Cerita Fiktif Ken Arok, Upaya Pengaburan Sejarah versi Kolonial Belanda

Cerita Fiktif Ken Arok, Upaya Pengaburan Sejarah versi Kolonial belanda (Ken Arok merupakan tokoh fiktif).

Diakui atau tidak, sejarah peradaban bangsa Indonesia masih didominasi oleh produk fiktih sejarah buatan Belanda. Rekayasa sejarah hingga saat ini masih digunakan dalam sistem pendidikan kita walau tidak ada bukti prasasti atau naskah kuno yang mendukung kebenarannya.

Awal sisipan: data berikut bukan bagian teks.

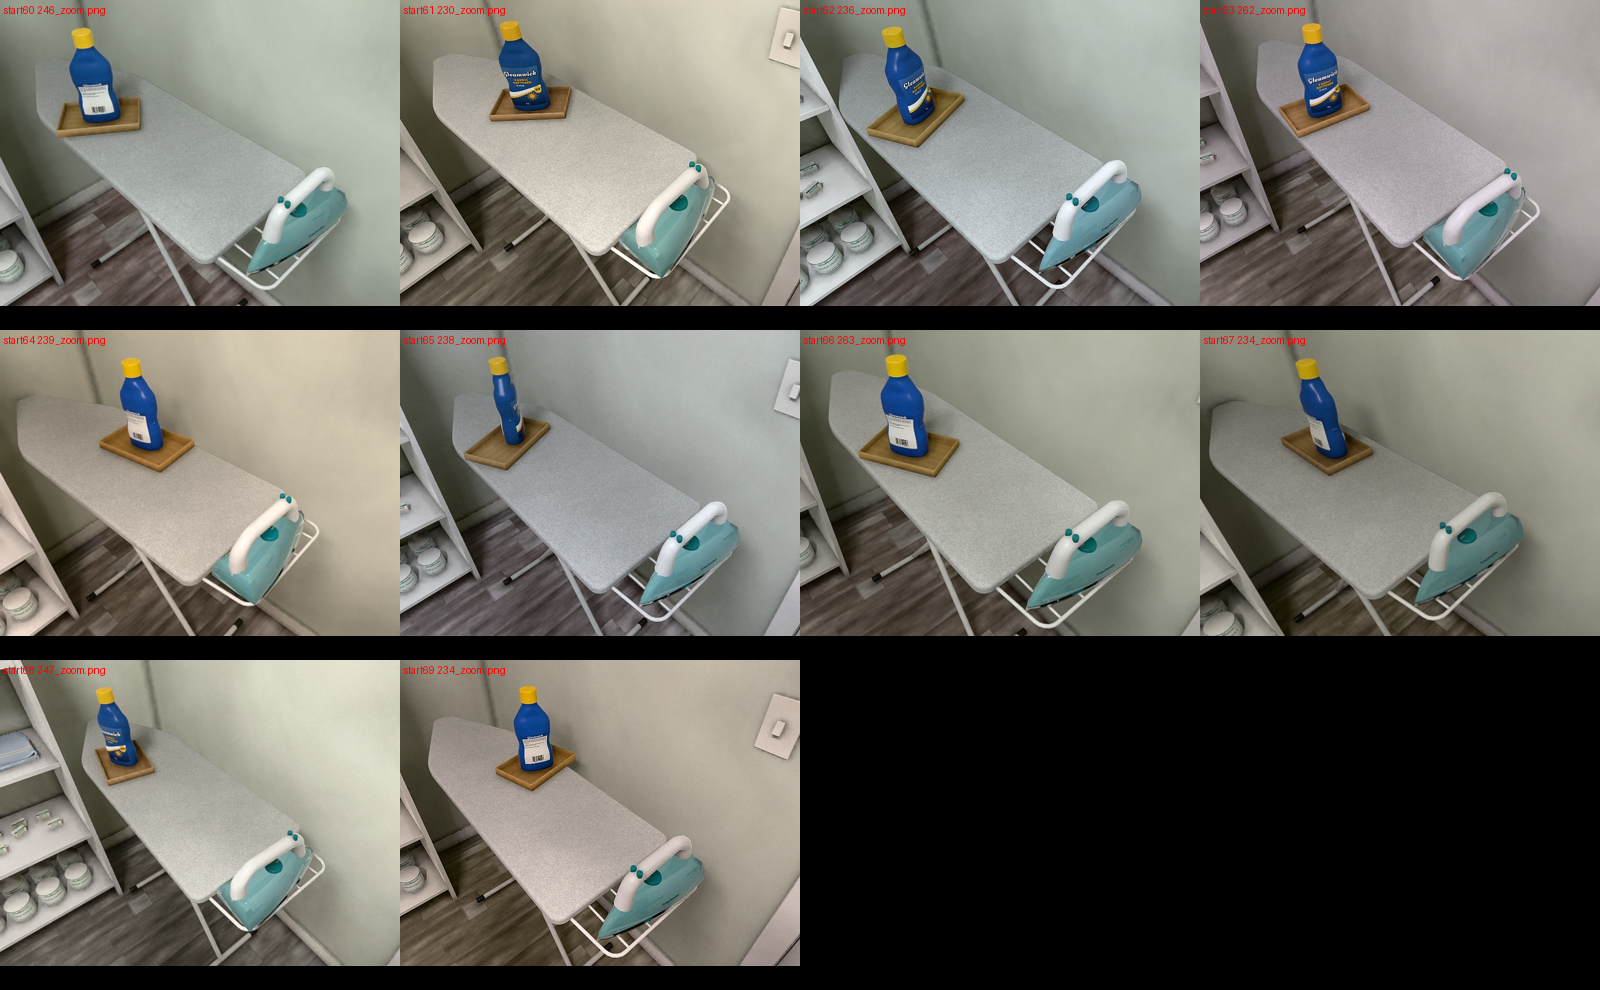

Sunan Kudus melawan Saridin misalnya, masih banyak diyakini sebagai legenda cerita rakyat yang dianggap nyata. Padahal kedua wali tersebut tidak pernah bertemu karena beda masa. Di sekolah pun, Serat Pararaton bikinan Belanda masih diajarkan untuk mengetahui tokoh misterius Ken Arok, nama raja dari Singasari yang tidak bisa diuji kebenarannya.

Menurut K.H. Agus Sunyoto : “Tidak ada satu pun prasasti atau naskah kidung yang menyebut Ken Arok. Nama itu baru muncul di zaman Belanda saat Perang Diponegoro,”
Serat Pararaton itu muncul dikala Pangeran Diponegoro sangat bangga terhadap garis keturunan Majapahit karena leluhurnya yang menjadi raja-raja Mataram memang keturunan Majapahit. Para pangeran pun masih bangga sebagai trah Majapahit.

Saat itulah Belanda membuat sebuah naskah dengan judul Pararaton untuk mengikis mental para pejuang yang ikut Pangeran jihad bersama Diponegoro melawan penjajahan, yang inti dari isinya adalah ingin menunjukkan bahwa dengan alasan apapun, raja-raja Majapahit adalah keturunan Singasari yang raja pertamanya disebut sebagai Ken Arok. Siapa?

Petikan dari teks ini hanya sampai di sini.